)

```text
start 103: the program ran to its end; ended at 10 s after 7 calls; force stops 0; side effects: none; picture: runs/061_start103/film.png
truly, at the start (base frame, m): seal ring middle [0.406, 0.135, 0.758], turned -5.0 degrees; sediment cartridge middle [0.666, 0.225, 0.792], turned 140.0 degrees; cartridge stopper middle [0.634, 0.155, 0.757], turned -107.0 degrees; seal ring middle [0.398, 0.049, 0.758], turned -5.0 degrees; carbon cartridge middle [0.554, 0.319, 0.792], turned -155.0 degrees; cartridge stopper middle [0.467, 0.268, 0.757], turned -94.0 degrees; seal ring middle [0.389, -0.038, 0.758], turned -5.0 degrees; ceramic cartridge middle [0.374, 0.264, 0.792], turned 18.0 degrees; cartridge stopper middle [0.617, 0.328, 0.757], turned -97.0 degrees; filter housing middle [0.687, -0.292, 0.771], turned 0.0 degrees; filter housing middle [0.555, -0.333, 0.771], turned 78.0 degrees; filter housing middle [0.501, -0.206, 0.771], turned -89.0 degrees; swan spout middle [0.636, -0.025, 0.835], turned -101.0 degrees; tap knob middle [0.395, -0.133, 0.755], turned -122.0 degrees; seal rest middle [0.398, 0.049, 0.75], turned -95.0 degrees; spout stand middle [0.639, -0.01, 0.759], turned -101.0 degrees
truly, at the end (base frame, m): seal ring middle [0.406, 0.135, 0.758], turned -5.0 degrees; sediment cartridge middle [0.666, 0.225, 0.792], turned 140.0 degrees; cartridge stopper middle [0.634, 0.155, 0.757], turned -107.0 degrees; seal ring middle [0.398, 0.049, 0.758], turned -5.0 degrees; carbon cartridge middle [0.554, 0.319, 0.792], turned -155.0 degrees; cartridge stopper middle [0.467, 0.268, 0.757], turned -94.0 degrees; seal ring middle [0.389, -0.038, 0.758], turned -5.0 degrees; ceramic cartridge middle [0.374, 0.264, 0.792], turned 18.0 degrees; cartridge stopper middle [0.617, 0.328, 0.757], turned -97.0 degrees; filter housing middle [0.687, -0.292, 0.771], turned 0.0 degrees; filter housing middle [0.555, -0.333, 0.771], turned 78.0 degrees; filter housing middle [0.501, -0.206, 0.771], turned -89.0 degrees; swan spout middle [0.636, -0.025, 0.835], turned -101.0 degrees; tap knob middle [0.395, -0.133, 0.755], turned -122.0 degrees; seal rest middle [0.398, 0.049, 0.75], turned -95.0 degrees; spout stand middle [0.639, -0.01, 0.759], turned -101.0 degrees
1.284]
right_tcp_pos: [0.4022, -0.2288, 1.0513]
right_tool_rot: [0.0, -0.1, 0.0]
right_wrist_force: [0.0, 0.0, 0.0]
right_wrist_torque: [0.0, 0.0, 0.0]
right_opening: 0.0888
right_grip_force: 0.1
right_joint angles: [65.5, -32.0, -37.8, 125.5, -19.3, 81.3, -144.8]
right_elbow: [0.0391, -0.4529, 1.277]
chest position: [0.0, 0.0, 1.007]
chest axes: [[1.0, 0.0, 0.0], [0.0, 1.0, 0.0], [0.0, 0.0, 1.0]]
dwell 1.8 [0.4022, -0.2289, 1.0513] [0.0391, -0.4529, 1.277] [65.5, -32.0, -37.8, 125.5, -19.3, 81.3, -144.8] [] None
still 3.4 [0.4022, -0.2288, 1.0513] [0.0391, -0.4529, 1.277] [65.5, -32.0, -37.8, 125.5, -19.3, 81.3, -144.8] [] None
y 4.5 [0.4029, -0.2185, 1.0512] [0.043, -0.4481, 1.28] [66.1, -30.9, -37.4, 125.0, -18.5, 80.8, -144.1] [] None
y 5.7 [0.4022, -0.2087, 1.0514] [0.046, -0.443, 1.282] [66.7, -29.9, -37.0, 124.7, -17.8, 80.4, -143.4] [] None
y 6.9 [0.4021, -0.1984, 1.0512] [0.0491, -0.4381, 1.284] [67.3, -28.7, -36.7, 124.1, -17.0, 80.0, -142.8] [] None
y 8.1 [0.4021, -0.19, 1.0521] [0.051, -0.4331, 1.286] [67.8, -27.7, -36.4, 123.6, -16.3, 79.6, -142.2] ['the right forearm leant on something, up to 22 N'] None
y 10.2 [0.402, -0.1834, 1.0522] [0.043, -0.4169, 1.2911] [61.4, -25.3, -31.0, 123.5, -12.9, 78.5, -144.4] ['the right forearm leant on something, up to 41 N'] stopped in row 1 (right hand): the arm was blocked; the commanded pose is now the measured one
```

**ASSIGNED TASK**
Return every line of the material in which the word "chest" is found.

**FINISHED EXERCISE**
chest position: [0.0, 0.0, 1.007]
chest axes: [[1.0, 0.0, 0.0], [0.0, 1.0, 0.0], [0.0, 0.0, 1.0]]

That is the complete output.